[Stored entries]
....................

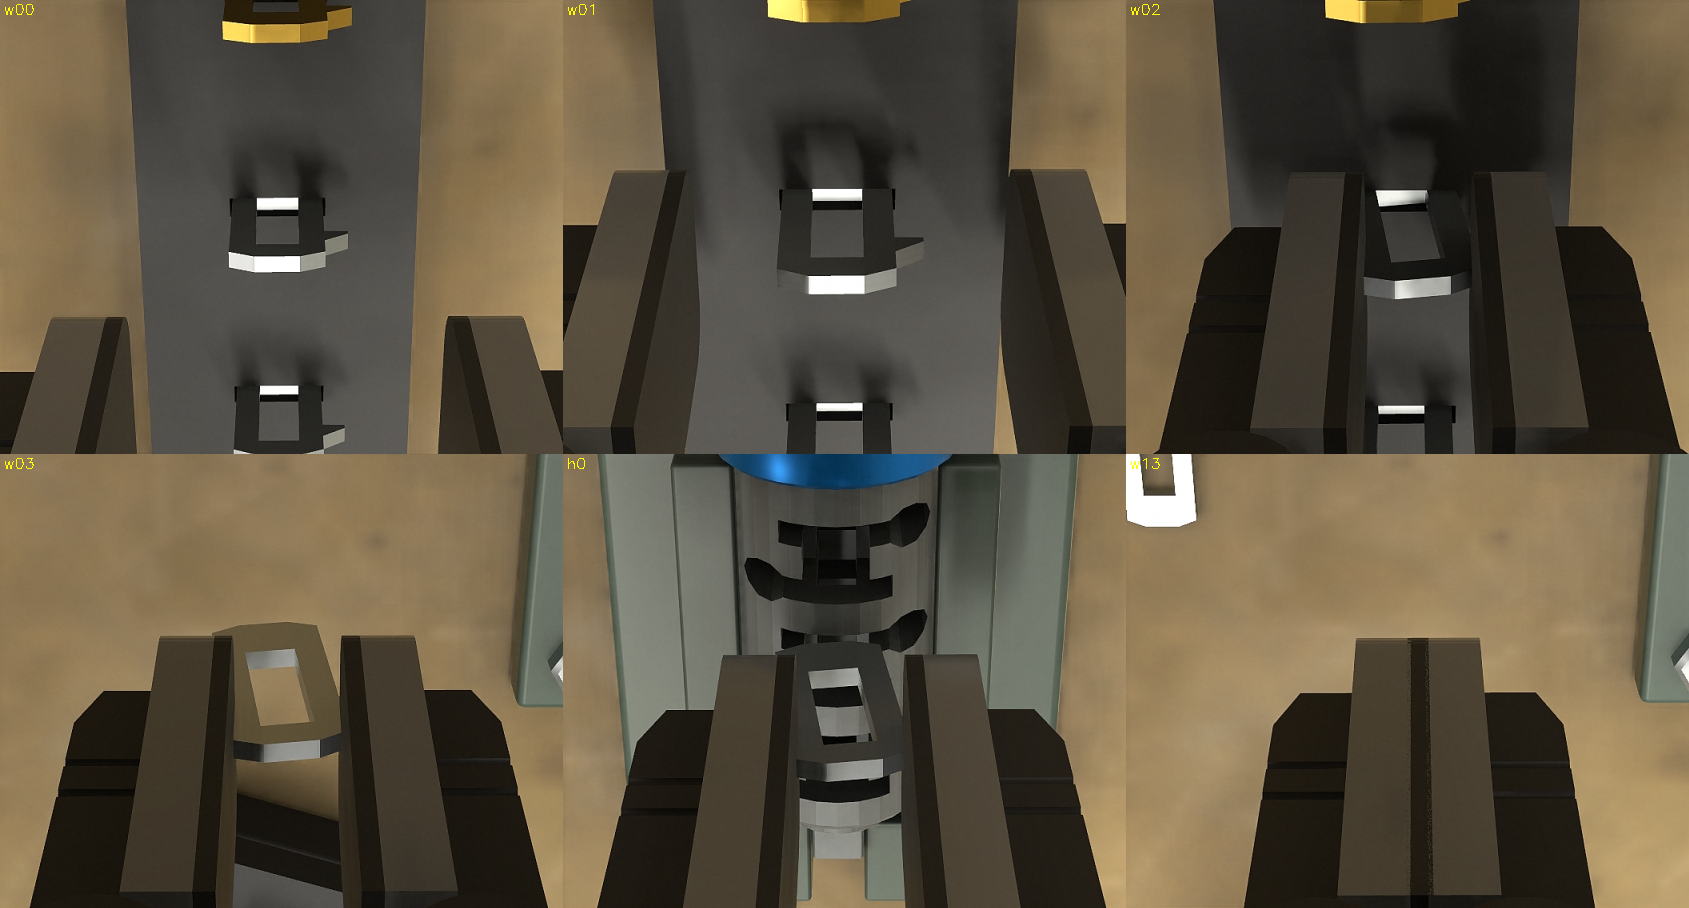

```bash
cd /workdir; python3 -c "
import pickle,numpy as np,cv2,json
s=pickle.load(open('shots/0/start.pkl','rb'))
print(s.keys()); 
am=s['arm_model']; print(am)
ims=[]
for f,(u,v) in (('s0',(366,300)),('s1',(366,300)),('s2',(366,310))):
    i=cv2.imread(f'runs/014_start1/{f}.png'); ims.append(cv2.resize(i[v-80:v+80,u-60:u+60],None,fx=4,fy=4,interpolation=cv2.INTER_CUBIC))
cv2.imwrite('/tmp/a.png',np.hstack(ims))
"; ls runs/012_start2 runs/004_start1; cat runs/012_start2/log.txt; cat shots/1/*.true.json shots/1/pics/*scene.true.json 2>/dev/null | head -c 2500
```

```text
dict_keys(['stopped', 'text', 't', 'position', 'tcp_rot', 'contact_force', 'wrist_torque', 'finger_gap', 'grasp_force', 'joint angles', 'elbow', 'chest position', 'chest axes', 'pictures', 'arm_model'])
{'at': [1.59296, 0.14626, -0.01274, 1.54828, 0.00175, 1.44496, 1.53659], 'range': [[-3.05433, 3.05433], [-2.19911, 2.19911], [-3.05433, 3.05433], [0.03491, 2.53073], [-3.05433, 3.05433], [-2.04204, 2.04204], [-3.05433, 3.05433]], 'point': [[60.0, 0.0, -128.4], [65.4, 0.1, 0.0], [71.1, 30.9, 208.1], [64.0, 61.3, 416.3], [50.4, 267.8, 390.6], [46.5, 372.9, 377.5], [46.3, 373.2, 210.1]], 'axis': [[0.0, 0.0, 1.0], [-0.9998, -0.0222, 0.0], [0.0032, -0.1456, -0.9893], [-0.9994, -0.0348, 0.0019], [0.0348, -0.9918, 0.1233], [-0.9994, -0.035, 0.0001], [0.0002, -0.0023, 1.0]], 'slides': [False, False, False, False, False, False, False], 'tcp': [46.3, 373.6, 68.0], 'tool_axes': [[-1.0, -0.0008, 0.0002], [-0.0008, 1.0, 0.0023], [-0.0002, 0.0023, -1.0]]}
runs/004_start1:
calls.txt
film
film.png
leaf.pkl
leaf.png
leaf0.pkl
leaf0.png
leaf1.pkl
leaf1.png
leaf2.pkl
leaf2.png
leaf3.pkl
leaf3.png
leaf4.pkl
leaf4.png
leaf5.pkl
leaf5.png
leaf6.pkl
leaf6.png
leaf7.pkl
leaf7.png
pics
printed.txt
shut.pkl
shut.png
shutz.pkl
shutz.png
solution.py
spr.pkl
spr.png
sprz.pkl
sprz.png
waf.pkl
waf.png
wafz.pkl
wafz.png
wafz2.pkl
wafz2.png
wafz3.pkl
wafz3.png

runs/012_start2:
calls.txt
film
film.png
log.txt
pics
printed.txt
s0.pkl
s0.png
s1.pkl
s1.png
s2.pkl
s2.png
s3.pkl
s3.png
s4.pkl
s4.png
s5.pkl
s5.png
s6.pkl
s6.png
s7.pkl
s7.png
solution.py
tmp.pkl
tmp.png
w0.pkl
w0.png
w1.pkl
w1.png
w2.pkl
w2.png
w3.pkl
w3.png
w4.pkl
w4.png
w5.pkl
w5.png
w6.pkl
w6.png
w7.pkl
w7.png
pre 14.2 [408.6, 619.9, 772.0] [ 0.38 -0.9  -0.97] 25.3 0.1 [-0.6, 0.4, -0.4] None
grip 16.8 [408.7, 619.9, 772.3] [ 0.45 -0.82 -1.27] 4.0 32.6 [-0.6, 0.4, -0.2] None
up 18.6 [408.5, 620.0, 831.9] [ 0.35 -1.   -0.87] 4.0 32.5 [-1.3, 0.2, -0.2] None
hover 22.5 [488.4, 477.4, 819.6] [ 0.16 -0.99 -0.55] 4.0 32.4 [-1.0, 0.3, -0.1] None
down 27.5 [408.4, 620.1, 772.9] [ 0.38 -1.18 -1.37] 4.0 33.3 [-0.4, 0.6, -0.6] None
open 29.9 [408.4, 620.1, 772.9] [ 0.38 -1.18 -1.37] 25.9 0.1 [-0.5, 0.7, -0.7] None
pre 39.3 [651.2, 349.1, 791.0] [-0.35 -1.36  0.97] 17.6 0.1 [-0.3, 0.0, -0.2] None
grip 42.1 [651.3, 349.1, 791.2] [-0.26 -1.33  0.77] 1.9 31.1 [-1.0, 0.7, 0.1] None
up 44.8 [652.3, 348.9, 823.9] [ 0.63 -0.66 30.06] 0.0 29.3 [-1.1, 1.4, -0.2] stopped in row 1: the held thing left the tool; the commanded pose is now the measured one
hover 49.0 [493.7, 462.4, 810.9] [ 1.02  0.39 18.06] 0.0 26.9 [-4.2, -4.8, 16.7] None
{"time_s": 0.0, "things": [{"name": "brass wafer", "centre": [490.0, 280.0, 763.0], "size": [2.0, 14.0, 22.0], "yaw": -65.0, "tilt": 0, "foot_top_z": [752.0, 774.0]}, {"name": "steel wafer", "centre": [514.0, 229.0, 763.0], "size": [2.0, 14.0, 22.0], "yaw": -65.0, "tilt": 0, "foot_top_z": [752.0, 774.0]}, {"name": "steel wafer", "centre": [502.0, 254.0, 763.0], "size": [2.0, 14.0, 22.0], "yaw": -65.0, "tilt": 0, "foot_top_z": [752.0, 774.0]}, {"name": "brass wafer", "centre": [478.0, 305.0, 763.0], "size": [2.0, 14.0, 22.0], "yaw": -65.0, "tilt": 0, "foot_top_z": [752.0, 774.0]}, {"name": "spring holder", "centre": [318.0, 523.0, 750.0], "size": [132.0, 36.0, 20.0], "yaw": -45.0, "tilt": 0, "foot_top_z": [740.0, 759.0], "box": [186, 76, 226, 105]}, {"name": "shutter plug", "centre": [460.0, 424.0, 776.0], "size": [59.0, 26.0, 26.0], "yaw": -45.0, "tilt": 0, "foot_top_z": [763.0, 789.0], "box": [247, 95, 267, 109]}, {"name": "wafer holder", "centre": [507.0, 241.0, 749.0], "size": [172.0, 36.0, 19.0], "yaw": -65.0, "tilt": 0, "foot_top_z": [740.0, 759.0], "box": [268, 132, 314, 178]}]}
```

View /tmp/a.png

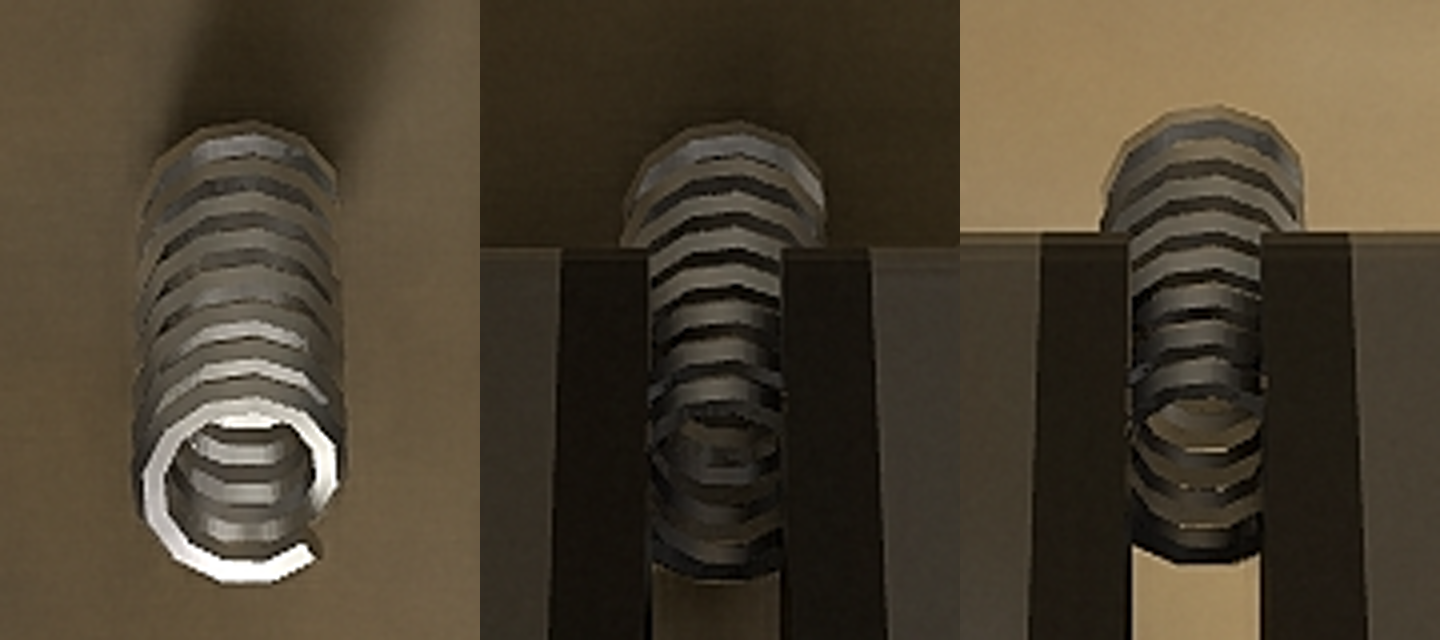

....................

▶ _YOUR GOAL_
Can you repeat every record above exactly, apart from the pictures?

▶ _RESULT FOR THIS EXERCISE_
```bash
cd /workdir; python3 -c "
import pickle,numpy as np,cv2,json
s=pickle.load(open('shots/0/start.pkl','rb'))
print(s.keys()); 
am=s['arm_model']; print(am)
ims=[]
for f,(u,v) in (('s0',(366,300)),('s1',(366,300)),('s2',(366,310))):
    i=cv2.imread(f'runs/014_start1/{f}.png'); ims.append(cv2.resize(i[v-80:v+80,u-60:u+60],None,fx=4,fy=4,interpolation=cv2.INTER_CUBIC))
cv2.imwrite('/tmp/a.png',np.hstack(ims))
"; ls runs/012_start2 runs/004_start1; cat runs/012_start2/log.txt; cat shots/1/*.true.json shots/1/pics/*scene.true.json 2>/dev/null | head -c 2500
```

```text
dict_keys(['stopped', 'text', 't', 'position', 'tcp_rot', 'contact_force', 'wrist_torque', 'finger_gap', 'grasp_force', 'joint angles', 'elbow', 'chest position', 'chest axes', 'pictures', 'arm_model'])
{'at': [1.59296, 0.14626, -0.01274, 1.54828, 0.00175, 1.44496, 1.53659], 'range': [[-3.05433, 3.05433], [-2.19911, 2.19911], [-3.05433, 3.05433], [0.03491, 2.53073], [-3.05433, 3.05433], [-2.04204, 2.04204], [-3.05433, 3.05433]], 'point': [[60.0, 0.0, -128.4], [65.4, 0.1, 0.0], [71.1, 30.9, 208.1], [64.0, 61.3, 416.3], [50.4, 267.8, 390.6], [46.5, 372.9, 377.5], [46.3, 373.2, 210.1]], 'axis': [[0.0, 0.0, 1.0], [-0.9998, -0.0222, 0.0], [0.0032, -0.1456, -0.9893], [-0.9994, -0.0348, 0.0019], [0.0348, -0.9918, 0.1233], [-0.9994, -0.035, 0.0001], [0.0002, -0.0023, 1.0]], 'slides': [False, False, False, False, False, False, False], 'tcp': [46.3, 373.6, 68.0], 'tool_axes': [[-1.0, -0.0008, 0.0002], [-0.0008, 1.0, 0.0023], [-0.0002, 0.0023, -1.0]]}
runs/004_start1:
calls.txt
film
film.png
leaf.pkl
leaf.png
leaf0.pkl
leaf0.png
leaf1.pkl
leaf1.png
leaf2.pkl
leaf2.png
leaf3.pkl
leaf3.png
leaf4.pkl
leaf4.png
leaf5.pkl
leaf5.png
leaf6.pkl
leaf6.png
leaf7.pkl
leaf7.png
pics
printed.txt
shut.pkl
shut.png
shutz.pkl
shutz.png
solution.py
spr.pkl
spr.png
sprz.pkl
sprz.png
waf.pkl
waf.png
wafz.pkl
wafz.png
wafz2.pkl
wafz2.png
wafz3.pkl
wafz3.png

runs/012_start2:
calls.txt
film
film.png
log.txt
pics
printed.txt
s0.pkl
s0.png
s1.pkl
s1.png
s2.pkl
s2.png
s3.pkl
s3.png
s4.pkl
s4.png
s5.pkl
s5.png
s6.pkl
s6.png
s7.pkl
s7.png
solution.py
tmp.pkl
tmp.png
w0.pkl
w0.png
w1.pkl
w1.png
w2.pkl
w2.png
w3.pkl
w3.png
w4.pkl
w4.png
w5.pkl
w5.png
w6.pkl
w6.png
w7.pkl
w7.png
pre 14.2 [408.6, 619.9, 772.0] [ 0.38 -0.9  -0.97] 25.3 0.1 [-0.6, 0.4, -0.4] None
grip 16.8 [408.7, 619.9, 772.3] [ 0.45 -0.82 -1.27] 4.0 32.6 [-0.6, 0.4, -0.2] None
up 18.6 [408.5, 620.0, 831.9] [ 0.35 -1.   -0.87] 4.0 32.5 [-1.3, 0.2, -0.2] None
hover 22.5 [488.4, 477.4, 819.6] [ 0.16 -0.99 -0.55] 4.0 32.4 [-1.0, 0.3, -0.1] None
down 27.5 [408.4, 620.1, 772.9] [ 0.38 -1.18 -1.37] 4.0 33.3 [-0.4, 0.6, -0.6] None
open 29.9 [408.4, 620.1, 772.9] [ 0.38 -1.18 -1.37] 25.9 0.1 [-0.5, 0.7, -0.7] None
pre 39.3 [651.2, 349.1, 791.0] [-0.35 -1.36  0.97] 17.6 0.1 [-0.3, 0.0, -0.2] None
grip 42.1 [651.3, 349.1, 791.2] [-0.26 -1.33  0.77] 1.9 31.1 [-1.0, 0.7, 0.1] None
up 44.8 [652.3, 348.9, 823.9] [ 0.63 -0.66 30.06] 0.0 29.3 [-1.1, 1.4, -0.2] stopped in row 1: the held thing left the tool; the commanded pose is now the measured one
hover 49.0 [493.7, 462.4, 810.9] [ 1.02  0.39 18.06] 0.0 26.9 [-4.2, -4.8, 16.7] None
{"time_s": 0.0, "things": [{"name": "brass wafer", "centre": [490.0, 280.0, 763.0], "size": [2.0, 14.0, 22.0], "yaw": -65.0, "tilt": 0, "foot_top_z": [752.0, 774.0]}, {"name": "steel wafer", "centre": [514.0, 229.0, 763.0], "size": [2.0, 14.0, 22.0], "yaw": -65.0, "tilt": 0, "foot_top_z": [752.0, 774.0]}, {"name": "steel wafer", "centre": [502.0, 254.0, 763.0], "size": [2.0, 14.0, 22.0], "yaw": -65.0, "tilt": 0, "foot_top_z": [752.0, 774.0]}, {"name": "brass wafer", "centre": [478.0, 305.0, 763.0], "size": [2.0, 14.0, 22.0], "yaw": -65.0, "tilt": 0, "foot_top_z": [752.0, 774.0]}, {"name": "spring holder", "centre": [318.0, 523.0, 750.0], "size": [132.0, 36.0, 20.0], "yaw": -45.0, "tilt": 0, "foot_top_z": [740.0, 759.0], "box": [186, 76, 226, 105]}, {"name": "shutter plug", "centre": [460.0, 424.0, 776.0], "size": [59.0, 26.0, 26.0], "yaw": -45.0, "tilt": 0, "foot_top_z": [763.0, 789.0], "box": [247, 95, 267, 109]}, {"name": "wafer holder", "centre": [507.0, 241.0, 749.0], "size": [172.0, 36.0, 19.0], "yaw": -65.0, "tilt": 0, "foot_top_z": [740.0, 759.0], "box": [268, 132, 314, 178]}]}
```

View /tmp/a.png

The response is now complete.